Een verdere stap naar een stabiele meetmethode voor nanodeeltjes die in de industrie worden gebruikt
Volgens Janzen wordt het licht via een optische vezel in de oplossing gebracht, waarbij het focuspunt variabel is. Een tweede optisch systeem vangt het verstrooide licht op en leidt het ook via de vezel naar de detector, die de signalen registreert. “Het voordeel van deze methode is dat de metingen worden gedaan onder dezelfde omstandigheden als die heersen in het slijpproces”, zegt hij.
Een uitdaging die nog niet volledig is opgelost, is dat de deeltjesconcentratie in de vloeistof hoog is en het niet mogelijk is om deze van buitenaf te verdunnen. Dit vergroot de kans op meervoudige verstrooiing, wat de meetresultaten kan vervalsen.
Om het concentratiebereik te vergroten, experimenteerden de onderzoekers met een compleet nieuwe aanpak: 3D-kruiscorrelatie. Hierbij wordt gebruikgemaakt van een aangepaste immersiesonde, die twee DLS-metingen op dezelfde locatie kan uitvoeren en fluctuerende signaalintensiteiten met elkaar kan vergelijken met behulp van kruiscorrelatie. Op deze manier kan het concentratiebereik worden vergroot, omdat de interfererende meervoudige verstrooiing kan worden uitgefilterd wanneer de signalen worden vergeleken.
Om ervoor te zorgen dat beide metingen exact dezelfde deeltjes vastleggen, heeft het team een speciale optiekhouder ontworpen en deze vervaardigd met behulp van selectieve laseretsing (SLE). Ze streven ernaar om een zeer nauwkeurige focussuperpositie te bereiken door het licht van twee excitatielasers in twee bundelpaden door één en dezelfde asferische lens op exact dezelfde deeltjes te richten en het verstrooide licht via twee verdere bundelpaden vast te leggen.
Door consistente miniaturisatie konden ze het optische systeem integreren in de immersiesonde. De aanpak bleek echter zeer complex in de loop van het project.
“Het is nog niet robuust genoeg, maar de resultaten met de door SLE vervaardigde houder zijn veelbelovend”, zegt Janzen. Dat komt ook omdat er twee verschillende golflengtes (785 nm en 795 nm) voor excitatie werden gebruikt om de verstrooide lichtsignalen van de twee DLS-experimenten te scheiden.

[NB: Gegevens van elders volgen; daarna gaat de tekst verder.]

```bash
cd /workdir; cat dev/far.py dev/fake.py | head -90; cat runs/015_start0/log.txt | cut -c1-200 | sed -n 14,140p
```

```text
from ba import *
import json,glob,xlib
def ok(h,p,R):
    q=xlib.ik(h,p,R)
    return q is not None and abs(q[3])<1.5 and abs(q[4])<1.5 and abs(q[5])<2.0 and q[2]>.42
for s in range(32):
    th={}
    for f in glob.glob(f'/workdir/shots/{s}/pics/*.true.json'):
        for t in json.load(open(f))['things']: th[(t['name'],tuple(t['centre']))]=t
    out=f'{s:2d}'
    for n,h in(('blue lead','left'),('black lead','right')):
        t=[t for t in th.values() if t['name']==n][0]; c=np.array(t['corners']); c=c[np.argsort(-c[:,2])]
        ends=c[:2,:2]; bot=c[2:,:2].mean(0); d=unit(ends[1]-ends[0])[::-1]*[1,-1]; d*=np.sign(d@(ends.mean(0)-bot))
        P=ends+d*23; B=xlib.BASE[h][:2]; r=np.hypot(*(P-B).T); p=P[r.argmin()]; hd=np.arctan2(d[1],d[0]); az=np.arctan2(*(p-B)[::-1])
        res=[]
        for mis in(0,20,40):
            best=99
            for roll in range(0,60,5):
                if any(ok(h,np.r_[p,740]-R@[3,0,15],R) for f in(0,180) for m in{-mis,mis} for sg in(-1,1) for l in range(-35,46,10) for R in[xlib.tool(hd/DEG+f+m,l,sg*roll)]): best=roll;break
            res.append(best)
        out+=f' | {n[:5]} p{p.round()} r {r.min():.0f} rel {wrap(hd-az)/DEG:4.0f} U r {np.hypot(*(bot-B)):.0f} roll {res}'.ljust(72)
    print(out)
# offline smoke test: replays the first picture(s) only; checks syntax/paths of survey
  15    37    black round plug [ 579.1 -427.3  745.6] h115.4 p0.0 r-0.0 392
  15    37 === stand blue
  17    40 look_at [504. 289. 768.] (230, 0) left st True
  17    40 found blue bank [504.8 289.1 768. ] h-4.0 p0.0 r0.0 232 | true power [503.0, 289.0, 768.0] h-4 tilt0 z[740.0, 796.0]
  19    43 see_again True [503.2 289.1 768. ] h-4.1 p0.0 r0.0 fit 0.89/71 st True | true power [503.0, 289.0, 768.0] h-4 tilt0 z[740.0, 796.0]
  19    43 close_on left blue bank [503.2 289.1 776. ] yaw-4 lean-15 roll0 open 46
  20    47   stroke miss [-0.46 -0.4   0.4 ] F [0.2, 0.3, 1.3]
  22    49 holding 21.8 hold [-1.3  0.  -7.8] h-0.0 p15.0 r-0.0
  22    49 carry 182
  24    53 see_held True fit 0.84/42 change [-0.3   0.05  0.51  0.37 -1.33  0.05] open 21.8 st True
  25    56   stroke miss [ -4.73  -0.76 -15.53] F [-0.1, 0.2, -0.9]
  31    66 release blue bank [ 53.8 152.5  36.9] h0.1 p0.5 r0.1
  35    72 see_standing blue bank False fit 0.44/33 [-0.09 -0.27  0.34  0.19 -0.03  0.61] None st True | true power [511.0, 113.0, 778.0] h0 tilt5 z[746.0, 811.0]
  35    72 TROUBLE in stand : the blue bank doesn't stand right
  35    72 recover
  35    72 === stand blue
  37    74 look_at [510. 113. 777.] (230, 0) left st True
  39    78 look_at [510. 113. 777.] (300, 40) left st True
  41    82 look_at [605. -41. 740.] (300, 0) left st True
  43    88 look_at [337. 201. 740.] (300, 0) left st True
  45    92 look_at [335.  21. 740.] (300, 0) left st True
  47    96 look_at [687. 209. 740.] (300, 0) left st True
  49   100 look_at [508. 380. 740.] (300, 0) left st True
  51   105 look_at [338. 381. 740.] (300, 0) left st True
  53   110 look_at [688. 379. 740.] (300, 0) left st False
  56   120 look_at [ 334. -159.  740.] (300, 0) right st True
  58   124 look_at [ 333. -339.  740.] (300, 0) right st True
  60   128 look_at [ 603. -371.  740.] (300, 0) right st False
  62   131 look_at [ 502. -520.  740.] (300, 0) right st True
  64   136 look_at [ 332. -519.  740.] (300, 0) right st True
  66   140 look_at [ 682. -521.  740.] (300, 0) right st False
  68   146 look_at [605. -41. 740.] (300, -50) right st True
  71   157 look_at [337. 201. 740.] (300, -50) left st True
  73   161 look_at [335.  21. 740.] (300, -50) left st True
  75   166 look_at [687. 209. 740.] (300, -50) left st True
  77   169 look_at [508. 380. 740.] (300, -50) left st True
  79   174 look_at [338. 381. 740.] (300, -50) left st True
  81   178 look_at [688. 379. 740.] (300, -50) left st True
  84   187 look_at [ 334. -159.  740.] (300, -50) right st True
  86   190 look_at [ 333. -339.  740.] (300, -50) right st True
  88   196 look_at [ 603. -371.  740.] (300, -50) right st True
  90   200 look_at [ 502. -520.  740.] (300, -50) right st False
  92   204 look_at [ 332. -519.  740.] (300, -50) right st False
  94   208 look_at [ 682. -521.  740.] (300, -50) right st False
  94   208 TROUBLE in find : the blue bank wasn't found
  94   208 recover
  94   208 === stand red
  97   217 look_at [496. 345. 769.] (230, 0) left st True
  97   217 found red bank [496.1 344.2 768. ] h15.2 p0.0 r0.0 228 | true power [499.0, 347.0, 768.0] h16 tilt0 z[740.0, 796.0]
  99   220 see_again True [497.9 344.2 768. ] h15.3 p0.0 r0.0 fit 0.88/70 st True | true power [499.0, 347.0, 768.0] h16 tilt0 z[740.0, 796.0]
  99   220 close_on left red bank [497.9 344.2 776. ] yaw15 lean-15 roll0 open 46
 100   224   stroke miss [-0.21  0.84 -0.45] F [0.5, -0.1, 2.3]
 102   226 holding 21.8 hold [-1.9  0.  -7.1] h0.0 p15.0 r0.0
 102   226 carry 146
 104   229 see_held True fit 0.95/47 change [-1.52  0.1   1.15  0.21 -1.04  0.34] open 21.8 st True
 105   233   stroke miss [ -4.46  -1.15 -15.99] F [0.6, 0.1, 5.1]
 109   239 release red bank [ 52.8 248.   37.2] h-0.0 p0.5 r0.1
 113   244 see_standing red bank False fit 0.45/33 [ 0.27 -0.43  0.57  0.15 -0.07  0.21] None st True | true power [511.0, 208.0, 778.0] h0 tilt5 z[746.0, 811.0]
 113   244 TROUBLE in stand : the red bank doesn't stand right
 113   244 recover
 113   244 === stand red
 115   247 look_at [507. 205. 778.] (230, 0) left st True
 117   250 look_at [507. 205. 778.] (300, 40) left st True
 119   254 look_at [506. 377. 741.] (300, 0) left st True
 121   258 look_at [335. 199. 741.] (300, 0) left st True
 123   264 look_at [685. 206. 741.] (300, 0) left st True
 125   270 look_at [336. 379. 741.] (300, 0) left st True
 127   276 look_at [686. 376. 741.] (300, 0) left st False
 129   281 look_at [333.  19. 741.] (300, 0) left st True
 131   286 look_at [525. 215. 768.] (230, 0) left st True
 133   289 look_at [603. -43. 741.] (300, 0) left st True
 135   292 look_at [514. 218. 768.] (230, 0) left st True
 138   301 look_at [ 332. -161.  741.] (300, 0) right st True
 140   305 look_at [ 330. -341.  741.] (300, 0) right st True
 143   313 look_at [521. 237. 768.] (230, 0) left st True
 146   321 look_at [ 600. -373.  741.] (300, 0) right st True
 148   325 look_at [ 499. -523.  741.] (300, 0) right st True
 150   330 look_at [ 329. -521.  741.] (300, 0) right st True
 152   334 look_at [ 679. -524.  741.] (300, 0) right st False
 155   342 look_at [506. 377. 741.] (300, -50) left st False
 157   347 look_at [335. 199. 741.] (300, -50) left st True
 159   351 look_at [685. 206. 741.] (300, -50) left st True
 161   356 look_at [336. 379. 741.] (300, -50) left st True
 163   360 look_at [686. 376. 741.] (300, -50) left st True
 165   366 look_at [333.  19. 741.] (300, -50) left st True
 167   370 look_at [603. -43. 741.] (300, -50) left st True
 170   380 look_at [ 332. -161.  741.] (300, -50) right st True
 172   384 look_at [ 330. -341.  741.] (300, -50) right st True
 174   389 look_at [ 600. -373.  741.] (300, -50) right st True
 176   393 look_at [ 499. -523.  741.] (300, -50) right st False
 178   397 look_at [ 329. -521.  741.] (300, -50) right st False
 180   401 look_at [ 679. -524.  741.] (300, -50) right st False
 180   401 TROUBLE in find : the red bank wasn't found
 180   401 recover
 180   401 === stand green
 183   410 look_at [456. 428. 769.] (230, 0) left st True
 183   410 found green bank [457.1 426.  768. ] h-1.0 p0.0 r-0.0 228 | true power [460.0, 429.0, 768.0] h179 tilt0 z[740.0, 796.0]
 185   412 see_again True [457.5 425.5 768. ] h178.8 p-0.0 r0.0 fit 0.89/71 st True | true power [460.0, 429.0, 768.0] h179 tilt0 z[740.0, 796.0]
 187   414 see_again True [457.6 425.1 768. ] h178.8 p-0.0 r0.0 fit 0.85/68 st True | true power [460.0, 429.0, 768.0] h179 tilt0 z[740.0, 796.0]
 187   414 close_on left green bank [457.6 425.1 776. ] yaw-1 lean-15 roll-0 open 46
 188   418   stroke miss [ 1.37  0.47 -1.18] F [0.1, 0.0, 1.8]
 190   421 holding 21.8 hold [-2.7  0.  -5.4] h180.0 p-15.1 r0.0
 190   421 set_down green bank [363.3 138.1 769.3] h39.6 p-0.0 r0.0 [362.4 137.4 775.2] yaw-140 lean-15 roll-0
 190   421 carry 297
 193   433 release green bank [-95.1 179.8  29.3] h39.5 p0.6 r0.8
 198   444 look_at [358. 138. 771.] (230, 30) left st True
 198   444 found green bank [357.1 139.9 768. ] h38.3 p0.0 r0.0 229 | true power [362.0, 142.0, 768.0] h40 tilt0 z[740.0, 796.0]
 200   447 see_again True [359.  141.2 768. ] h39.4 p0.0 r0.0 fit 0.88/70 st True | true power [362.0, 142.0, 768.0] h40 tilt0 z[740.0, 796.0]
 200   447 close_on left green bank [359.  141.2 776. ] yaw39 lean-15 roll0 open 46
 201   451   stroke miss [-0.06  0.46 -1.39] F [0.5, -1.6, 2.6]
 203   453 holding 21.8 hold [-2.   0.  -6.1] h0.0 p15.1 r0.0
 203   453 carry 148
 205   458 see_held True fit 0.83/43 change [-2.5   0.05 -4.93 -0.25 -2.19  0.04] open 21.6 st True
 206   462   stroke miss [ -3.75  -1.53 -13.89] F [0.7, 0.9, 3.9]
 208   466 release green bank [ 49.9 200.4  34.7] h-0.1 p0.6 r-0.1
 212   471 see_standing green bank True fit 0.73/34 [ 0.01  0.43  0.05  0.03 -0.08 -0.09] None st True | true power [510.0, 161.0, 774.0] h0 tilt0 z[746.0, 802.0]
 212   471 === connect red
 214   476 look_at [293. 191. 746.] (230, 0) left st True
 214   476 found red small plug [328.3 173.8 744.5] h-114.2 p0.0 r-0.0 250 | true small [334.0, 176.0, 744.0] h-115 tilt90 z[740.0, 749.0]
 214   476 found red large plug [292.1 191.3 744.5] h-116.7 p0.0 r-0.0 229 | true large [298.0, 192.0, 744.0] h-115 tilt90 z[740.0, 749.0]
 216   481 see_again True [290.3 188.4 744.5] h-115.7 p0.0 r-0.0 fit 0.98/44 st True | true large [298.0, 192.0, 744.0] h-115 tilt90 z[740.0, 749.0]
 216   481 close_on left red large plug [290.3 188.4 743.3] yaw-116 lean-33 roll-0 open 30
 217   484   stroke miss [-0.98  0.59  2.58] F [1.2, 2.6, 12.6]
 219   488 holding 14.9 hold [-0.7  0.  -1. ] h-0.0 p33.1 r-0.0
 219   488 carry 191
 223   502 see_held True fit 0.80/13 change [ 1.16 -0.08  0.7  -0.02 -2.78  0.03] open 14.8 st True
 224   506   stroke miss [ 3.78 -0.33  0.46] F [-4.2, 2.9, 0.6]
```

De detectiekwaliteit van de cross-correlatiebenadering loopt nog steeds achter op autocorrelatie. Om de nadelen bij hoge deeltjesconcentraties te compenseren, hebben de partners het brandpunt dicht bij het glaspaneel van de sonde geplaatst: hoe lager de penetratiediepte van de laser in de vloeistof, hoe lager de kans op interfererende meervoudige verstrooiing.
Janzen concludeert: “In het PAT4Nano-project zijn we erin geslaagd een inline-meetmethode te ontwikkelen door verschillende benaderingen systematisch te testen. Hiermee kunnen we PSD-analyses van deeltjes van ongeveer 100 nanometer groot direct in het lopende slijpproces uitvoeren.”
De volgende stap is om het proces nu in serieproductie te brengen met partners uit verschillende gebruikersindustrieën en fabrikanten van meetapparatuur.